Contrôle technique et mise en conformité du véhicule avant cession ou utilisation

Dernier maillon de la chaîne, mais non le moindre : la mise en conformité technique du véhicule hérité. Avant de pouvoir être vendu ou utilisé régulièrement, le véhicule doit répondre aux exigences du contrôle technique, sous peine d’immobilisation et de sanctions. Cette étape est d’autant plus cruciale que de nombreux véhicules intégrés aux successions sont anciens, parfois peu entretenus, et n’ont pas passé de contrôle depuis plusieurs années.

Pour les voitures de plus de quatre ans, un contrôle technique de moins de six mois est exigé au moment de la vente à un particulier, ou de moins de deux mois en cas de contre-visite prescrite. Si l’héritier conserve le véhicule, la règle est plus souple : le contrôle doit simplement être en cours de validité pour que l’ANTS accepte le changement de titulaire. Néanmoins, au-delà de l’aspect administratif, il en va avant tout de la sécurité. Un véhicule mal entretenu peut se révéler dangereux pour son conducteur, ses passagers et les autres usagers de la route.

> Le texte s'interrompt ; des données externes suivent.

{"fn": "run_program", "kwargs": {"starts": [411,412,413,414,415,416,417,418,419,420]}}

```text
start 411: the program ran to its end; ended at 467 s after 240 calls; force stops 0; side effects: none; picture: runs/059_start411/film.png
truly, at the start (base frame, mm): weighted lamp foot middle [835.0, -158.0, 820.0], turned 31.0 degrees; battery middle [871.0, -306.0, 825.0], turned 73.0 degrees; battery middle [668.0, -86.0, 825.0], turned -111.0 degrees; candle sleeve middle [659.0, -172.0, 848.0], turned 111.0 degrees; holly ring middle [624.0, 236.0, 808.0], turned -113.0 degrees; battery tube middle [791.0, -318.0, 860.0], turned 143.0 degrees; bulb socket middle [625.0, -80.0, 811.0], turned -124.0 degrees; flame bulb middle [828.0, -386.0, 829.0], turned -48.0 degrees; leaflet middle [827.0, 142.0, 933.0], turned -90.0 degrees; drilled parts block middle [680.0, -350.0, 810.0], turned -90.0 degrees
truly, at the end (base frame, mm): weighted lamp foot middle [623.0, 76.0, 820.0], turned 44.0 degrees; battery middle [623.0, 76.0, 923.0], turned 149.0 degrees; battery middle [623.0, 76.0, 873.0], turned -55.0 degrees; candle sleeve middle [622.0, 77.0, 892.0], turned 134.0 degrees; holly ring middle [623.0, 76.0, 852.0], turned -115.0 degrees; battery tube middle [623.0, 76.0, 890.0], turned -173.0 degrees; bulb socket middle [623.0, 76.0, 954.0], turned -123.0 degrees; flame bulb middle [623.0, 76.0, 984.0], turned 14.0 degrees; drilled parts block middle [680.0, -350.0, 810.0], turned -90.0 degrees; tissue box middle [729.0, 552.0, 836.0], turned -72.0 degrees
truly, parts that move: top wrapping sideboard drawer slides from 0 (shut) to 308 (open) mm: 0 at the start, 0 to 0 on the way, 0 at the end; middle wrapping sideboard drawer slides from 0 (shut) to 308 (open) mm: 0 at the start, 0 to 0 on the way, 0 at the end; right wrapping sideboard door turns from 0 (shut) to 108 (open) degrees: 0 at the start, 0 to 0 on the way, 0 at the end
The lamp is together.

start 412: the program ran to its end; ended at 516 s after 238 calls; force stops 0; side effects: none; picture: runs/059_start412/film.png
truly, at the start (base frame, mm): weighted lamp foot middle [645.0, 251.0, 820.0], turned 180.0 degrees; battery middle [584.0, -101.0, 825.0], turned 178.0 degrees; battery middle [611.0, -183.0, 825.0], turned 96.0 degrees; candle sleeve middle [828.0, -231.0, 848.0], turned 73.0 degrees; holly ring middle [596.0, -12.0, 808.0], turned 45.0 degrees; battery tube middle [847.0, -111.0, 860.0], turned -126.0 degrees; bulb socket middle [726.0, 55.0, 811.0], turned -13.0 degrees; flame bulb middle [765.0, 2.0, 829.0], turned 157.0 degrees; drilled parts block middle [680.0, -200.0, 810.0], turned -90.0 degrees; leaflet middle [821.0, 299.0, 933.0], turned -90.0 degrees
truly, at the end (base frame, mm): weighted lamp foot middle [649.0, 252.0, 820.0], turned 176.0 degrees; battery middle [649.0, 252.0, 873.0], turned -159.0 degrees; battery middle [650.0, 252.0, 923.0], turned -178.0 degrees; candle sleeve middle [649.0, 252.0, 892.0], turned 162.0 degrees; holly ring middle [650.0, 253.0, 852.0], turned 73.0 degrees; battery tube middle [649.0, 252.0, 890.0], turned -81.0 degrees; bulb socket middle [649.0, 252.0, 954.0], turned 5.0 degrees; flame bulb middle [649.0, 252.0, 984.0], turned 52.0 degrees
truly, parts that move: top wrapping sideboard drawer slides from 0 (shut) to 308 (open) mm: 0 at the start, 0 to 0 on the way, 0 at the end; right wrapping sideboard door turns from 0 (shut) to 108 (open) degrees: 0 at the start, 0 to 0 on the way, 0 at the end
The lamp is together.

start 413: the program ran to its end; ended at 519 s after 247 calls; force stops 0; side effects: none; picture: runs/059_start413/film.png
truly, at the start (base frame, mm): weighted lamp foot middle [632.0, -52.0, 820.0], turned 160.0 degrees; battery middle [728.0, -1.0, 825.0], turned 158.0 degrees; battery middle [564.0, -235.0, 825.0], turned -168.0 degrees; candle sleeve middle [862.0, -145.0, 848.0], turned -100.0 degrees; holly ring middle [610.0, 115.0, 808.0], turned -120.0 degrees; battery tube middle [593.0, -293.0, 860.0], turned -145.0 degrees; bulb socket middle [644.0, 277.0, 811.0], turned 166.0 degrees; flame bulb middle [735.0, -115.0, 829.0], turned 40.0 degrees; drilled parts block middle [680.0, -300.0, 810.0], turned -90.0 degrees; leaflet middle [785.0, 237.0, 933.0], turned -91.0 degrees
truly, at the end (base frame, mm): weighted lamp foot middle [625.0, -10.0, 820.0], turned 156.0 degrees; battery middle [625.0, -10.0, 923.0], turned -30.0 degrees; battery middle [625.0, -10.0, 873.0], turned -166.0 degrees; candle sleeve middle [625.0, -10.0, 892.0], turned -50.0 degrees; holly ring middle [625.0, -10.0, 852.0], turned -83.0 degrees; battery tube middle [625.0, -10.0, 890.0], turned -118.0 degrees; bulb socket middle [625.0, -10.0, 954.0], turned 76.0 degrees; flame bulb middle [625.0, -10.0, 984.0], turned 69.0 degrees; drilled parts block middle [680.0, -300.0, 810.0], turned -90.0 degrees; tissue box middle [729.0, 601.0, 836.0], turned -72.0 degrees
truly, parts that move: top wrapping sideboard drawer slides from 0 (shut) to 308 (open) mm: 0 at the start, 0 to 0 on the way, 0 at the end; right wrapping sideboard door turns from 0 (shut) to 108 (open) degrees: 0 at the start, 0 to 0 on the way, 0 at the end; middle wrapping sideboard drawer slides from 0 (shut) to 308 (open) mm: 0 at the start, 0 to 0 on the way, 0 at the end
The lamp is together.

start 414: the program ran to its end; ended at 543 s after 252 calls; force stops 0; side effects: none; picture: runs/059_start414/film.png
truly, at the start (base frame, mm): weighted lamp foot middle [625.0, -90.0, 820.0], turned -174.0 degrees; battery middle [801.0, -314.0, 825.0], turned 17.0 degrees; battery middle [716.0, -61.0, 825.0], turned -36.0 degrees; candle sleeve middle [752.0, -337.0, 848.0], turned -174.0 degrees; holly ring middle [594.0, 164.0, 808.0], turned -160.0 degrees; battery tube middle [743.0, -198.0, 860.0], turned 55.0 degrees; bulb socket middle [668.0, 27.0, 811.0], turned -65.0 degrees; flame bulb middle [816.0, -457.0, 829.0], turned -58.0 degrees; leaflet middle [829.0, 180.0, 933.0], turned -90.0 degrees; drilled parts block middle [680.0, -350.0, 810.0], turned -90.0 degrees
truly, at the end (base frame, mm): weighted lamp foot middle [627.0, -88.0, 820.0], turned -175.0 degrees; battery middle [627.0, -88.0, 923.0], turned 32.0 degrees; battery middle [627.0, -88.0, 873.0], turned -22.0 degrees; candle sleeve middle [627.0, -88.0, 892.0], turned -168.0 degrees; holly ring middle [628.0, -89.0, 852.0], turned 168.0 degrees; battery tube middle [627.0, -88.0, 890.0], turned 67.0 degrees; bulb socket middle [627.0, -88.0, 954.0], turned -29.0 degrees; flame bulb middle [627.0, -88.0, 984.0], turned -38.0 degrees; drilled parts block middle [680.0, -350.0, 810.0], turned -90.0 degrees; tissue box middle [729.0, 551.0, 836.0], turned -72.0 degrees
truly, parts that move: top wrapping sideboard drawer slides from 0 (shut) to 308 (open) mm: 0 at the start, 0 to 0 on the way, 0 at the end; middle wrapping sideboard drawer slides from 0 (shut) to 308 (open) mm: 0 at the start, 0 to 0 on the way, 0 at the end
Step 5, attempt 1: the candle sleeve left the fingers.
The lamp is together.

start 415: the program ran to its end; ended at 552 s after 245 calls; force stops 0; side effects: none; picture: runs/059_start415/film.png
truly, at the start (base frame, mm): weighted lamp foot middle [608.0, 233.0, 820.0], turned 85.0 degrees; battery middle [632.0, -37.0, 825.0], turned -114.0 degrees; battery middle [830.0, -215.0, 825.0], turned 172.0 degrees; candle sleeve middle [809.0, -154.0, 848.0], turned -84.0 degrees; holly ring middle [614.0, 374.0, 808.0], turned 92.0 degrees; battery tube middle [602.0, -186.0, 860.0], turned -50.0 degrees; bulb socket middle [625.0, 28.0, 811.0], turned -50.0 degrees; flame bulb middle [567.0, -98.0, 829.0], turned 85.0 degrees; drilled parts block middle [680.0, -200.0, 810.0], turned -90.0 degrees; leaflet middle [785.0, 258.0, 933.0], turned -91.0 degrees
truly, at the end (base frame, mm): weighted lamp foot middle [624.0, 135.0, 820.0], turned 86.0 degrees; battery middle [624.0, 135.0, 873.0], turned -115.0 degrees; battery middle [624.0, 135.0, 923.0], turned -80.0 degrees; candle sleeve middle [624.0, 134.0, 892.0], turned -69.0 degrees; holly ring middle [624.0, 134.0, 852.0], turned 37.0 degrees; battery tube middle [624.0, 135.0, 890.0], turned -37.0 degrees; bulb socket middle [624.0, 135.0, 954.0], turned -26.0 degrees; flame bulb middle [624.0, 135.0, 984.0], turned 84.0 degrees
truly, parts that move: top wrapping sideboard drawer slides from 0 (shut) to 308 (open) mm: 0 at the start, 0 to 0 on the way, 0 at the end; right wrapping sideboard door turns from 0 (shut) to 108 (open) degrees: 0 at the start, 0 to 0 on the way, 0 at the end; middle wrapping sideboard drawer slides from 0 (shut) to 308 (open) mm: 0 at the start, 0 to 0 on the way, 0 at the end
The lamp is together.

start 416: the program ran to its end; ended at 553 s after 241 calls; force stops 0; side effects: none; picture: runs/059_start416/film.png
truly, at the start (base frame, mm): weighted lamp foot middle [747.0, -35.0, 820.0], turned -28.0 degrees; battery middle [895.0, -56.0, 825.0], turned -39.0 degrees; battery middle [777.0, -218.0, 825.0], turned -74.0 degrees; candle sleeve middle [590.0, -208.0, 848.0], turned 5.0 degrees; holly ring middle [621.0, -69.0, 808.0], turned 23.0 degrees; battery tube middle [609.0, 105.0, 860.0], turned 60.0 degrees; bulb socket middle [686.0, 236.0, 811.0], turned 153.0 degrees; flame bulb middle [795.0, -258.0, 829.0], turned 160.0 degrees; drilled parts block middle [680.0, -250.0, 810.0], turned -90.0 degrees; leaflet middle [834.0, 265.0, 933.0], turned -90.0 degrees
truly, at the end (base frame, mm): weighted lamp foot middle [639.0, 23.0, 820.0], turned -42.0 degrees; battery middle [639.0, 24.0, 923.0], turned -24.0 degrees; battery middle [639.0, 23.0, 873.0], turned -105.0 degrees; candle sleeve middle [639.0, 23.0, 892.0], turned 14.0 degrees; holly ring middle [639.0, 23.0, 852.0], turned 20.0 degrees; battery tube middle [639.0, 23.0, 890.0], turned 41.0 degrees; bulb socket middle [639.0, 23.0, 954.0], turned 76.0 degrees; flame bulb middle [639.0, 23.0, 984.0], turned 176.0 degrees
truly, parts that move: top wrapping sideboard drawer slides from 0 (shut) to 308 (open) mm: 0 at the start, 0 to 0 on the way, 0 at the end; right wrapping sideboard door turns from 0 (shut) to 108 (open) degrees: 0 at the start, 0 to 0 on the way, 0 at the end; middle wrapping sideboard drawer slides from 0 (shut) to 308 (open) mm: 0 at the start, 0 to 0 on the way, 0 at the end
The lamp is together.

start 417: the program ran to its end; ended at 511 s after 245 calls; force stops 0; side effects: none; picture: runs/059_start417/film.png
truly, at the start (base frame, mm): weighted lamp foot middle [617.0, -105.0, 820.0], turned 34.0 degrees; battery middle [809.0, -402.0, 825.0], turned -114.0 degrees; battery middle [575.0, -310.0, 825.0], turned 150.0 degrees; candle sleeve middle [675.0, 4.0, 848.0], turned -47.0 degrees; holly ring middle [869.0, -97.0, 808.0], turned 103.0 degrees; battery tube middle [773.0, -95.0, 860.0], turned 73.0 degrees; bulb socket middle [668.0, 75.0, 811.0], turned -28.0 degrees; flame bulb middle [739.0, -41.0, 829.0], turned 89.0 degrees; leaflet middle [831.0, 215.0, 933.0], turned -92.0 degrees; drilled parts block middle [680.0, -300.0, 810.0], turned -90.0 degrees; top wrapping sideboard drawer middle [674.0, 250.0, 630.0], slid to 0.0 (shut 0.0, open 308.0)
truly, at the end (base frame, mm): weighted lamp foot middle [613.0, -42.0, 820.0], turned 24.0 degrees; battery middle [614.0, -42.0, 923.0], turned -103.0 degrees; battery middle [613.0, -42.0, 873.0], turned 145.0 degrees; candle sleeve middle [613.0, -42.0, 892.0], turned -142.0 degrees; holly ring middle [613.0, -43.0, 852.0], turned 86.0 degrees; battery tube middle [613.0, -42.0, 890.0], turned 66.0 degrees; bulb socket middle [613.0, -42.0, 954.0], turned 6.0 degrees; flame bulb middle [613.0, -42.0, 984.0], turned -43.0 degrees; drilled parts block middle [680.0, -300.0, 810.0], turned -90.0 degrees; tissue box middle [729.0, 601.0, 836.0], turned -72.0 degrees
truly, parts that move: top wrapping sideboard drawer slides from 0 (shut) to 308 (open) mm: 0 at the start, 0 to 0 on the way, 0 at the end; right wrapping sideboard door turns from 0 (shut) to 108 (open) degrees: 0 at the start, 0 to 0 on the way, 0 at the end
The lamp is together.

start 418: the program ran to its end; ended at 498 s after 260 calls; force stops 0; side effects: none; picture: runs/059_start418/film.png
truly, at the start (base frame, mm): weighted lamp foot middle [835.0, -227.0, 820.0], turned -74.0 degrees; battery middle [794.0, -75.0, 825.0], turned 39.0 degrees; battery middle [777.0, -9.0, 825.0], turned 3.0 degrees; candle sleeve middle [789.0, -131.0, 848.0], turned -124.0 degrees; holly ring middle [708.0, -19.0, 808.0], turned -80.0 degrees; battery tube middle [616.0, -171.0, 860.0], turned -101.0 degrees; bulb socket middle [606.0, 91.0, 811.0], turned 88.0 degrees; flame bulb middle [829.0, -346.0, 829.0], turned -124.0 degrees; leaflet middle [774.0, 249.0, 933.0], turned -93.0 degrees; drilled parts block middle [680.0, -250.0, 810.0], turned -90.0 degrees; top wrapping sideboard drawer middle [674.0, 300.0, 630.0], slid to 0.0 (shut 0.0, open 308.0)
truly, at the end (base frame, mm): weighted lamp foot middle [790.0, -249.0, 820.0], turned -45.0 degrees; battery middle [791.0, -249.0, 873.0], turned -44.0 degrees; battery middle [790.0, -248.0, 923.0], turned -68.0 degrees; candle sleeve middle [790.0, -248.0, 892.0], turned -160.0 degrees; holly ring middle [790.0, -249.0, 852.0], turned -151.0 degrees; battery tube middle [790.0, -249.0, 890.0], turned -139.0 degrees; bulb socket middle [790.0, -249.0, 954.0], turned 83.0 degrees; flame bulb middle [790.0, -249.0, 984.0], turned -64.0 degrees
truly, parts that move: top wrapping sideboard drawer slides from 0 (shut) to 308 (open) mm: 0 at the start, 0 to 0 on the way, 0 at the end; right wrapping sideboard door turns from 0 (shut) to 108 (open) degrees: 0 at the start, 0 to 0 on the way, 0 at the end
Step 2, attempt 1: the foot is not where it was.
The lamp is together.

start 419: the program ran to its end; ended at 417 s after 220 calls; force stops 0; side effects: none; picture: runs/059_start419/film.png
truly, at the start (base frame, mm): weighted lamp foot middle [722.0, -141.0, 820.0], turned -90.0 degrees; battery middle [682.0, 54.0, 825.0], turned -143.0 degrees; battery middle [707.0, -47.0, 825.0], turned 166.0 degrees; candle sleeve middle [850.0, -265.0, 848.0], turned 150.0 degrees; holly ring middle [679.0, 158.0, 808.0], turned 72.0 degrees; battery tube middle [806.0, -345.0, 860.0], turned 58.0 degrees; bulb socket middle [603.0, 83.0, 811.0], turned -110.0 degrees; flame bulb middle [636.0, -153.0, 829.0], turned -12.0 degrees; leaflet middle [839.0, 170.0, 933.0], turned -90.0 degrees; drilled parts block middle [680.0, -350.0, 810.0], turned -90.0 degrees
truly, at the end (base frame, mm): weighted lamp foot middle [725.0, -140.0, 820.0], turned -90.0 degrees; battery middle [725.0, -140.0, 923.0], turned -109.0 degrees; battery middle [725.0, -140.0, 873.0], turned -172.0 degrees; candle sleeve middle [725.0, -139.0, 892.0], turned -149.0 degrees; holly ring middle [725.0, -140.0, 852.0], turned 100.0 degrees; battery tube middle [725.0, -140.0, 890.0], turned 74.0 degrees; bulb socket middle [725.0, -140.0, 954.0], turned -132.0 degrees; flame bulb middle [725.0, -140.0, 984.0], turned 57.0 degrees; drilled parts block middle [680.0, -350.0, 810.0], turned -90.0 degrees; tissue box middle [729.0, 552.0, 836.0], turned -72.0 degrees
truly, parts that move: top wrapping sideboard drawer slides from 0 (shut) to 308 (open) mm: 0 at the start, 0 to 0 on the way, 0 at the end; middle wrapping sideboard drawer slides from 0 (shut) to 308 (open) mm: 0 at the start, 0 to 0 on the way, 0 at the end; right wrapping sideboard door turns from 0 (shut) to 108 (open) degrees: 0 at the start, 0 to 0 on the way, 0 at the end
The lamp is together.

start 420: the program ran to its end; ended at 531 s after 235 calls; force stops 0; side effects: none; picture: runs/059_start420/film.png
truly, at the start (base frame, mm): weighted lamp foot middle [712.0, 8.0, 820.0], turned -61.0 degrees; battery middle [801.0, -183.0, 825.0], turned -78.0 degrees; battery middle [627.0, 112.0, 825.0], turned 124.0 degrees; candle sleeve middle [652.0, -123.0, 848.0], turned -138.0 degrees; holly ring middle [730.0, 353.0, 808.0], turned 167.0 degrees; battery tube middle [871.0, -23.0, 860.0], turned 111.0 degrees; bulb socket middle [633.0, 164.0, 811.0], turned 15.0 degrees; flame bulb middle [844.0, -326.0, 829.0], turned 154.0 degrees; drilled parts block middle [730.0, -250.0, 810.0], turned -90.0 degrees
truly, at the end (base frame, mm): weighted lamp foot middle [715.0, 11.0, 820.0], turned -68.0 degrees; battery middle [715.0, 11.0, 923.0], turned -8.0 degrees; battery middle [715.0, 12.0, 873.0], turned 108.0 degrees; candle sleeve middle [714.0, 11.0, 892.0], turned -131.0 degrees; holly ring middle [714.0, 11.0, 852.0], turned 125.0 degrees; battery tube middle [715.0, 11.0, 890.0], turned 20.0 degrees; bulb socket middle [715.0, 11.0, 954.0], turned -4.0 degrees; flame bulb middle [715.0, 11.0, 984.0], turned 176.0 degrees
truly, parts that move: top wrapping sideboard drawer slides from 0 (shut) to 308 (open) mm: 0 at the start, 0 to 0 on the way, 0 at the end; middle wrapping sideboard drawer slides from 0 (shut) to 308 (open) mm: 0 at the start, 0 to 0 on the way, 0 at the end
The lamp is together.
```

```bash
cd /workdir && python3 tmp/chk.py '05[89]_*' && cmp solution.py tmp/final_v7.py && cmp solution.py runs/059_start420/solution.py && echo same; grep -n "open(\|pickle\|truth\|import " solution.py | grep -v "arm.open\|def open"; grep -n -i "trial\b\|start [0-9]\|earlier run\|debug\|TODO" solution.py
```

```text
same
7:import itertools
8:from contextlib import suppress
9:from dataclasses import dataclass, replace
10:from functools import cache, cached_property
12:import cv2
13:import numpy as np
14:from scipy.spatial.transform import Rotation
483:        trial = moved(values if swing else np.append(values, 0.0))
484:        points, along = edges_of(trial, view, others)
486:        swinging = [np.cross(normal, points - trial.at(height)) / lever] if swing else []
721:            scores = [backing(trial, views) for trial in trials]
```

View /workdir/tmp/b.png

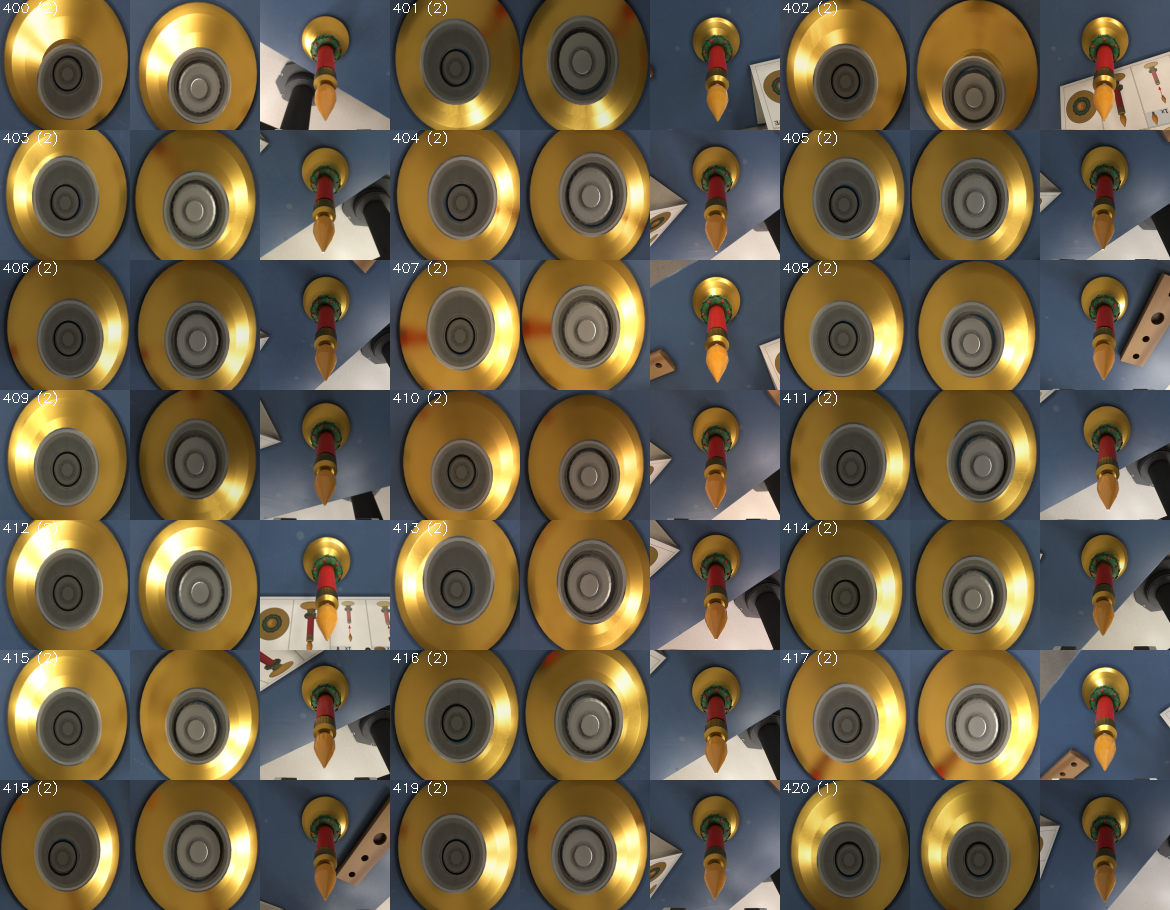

En pratique, il est souvent judicieux de faire réaliser un contrôle technique dès que possible après l’ouverture de la succession, surtout si vous envisagez de vendre le véhicule. Ce diagnostic complet vous donnera une vision claire des travaux éventuels à prévoir et de l’impact sur le prix de vente. Vous pouvez alors choisir entre effectuer les réparations nécessaires pour valoriser la voiture, ou la céder en l’état à un prix ajusté, en toute transparence avec l’acheteur. Comme pour une maison héritée nécessitant des travaux, mieux vaut entrer dans la négociation en connaissant précisément l’état du bien plutôt que de découvrir les mauvaises surprises au moment de la transaction.